Noir rivage de Jean-Paul Demure

Sur un thème pas très original Jean-Paul Demure brode une histoire qui nous plonge dans une noirceur crasse, une histoire dont le héros est un clochard qui croise par malheur un cadavre, ce qui va l’emmener à rencontrer une jeune bourgeoise qu’il va suivre, fasciné par elle.
L’intrigue n’est pas très importante de toute façons, c’est le chemin et la voix de ses personnages qui intéressent Jean-Paul Demure.
Le personnage de Max est touchant, tout d’une force brute, hésitant, ressemblant parfois à un paquet que l’on doit transporter, mais aussi ange protecteur. Le personnage de la bourgeoise est plus facile, moins intéressant, moins crédible dans sa descente dans la déchéance.
Ce livre est une véritable immersion dans le monde des clochards, un monde noir et cruel, jamais enjolivé, complaisant ou misérabiliste, et encore plus dans la tête de Max, dont la logorrhée accompagne tout le livre. Car c’est en cela que ce livre est prenant, l’écriture de Demure est riche, c’est une longue coulée, toujours crédible dans la bouche de ce clochard, collage de sons, de différents niveaux de langage, une bouillie verbale délirante, de longues phrases parfois à la limite du compréhensible, des phrases toujours prêtes à se casser la gueule mais peu importe l’auteur cherche à donner une sensation plutôt qu’un sens. Par exemple :  » On n’avait aucune raison de se tenir à bord, encore moins d’avoir traversé cette grande merdasse bleue au risque de réveiller le grouillement larvaire que les autres nomment souvenirs, prêts à dévorer la bête toute vive, aucune raison foutre non, l’homme n’a point de port, le temps n’a point de rive, à part suivre en connard la splendide figure de proue, l’étoile du matin et du soir, fière et lumineuse, essuyant les paquets de chiennerie sans que jamais se voile l’éclat des yeux maritimes. Mais bof.  »

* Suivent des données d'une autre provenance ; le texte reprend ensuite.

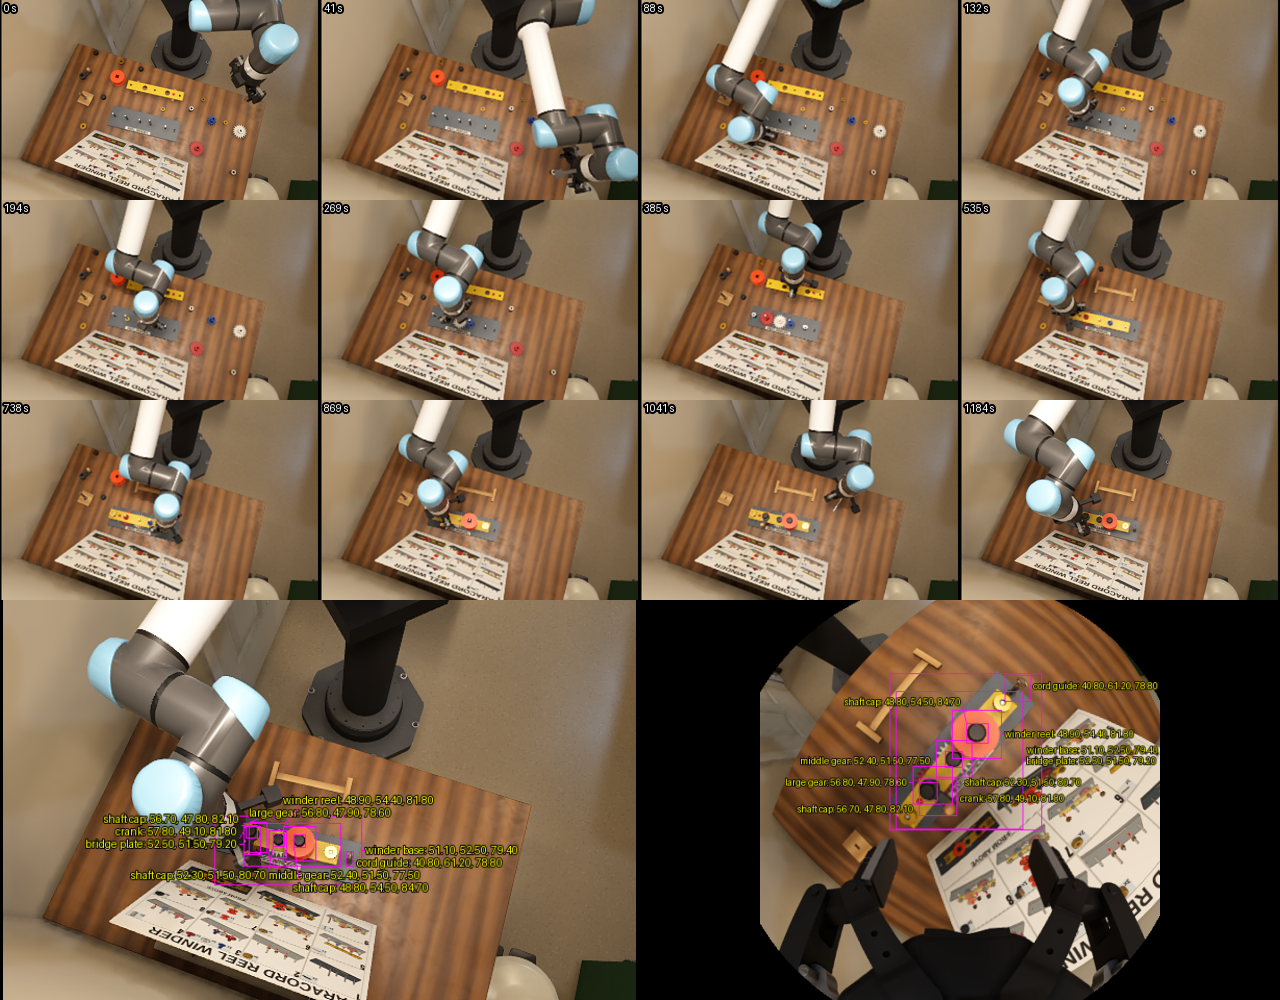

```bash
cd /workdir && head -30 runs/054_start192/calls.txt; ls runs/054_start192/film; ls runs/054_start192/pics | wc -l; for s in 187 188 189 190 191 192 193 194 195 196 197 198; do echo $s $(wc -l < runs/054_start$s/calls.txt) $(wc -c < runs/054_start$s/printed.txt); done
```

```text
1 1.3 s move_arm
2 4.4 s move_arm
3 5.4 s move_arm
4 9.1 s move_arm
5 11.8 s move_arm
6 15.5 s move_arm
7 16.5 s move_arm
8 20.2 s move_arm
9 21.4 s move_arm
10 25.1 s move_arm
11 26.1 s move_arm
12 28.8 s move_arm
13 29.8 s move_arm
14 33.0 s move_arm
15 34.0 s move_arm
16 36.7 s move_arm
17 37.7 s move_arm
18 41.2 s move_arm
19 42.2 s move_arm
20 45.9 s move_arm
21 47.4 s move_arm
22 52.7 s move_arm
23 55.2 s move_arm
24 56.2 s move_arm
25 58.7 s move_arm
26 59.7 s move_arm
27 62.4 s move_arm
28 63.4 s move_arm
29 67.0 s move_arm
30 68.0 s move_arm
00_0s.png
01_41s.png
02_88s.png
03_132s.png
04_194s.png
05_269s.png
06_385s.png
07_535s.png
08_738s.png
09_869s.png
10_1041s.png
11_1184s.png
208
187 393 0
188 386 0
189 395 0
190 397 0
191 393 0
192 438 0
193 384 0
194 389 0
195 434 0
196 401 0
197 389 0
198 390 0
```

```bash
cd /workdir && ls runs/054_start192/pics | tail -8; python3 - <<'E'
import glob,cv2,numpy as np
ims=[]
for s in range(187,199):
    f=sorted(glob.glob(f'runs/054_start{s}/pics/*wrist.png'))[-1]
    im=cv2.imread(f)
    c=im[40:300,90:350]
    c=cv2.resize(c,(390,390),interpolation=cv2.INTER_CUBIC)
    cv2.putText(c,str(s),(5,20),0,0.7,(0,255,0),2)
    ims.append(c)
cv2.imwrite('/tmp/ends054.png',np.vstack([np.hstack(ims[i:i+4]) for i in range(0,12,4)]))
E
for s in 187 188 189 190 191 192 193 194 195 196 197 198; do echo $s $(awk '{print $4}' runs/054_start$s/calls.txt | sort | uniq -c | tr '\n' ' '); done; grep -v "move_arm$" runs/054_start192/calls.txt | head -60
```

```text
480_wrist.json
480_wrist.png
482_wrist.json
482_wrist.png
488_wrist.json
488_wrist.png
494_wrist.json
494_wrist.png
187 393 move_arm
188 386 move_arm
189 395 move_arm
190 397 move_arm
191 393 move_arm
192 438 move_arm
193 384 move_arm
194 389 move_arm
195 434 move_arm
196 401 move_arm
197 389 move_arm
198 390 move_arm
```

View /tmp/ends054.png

Ainsi comme toujours chez Demure (qu’on repense aux très bons Fin de Chasse ou Aix Abrupto) on trouve un ton très personnel trempé dans des eaux profondes qui donnent de beaux passages d’une noirceur étincelante et toujours d’un pessimisme profond.
Jean-Paul Demure confirme qu’il est un des meilleurs auteurs de roman noir français.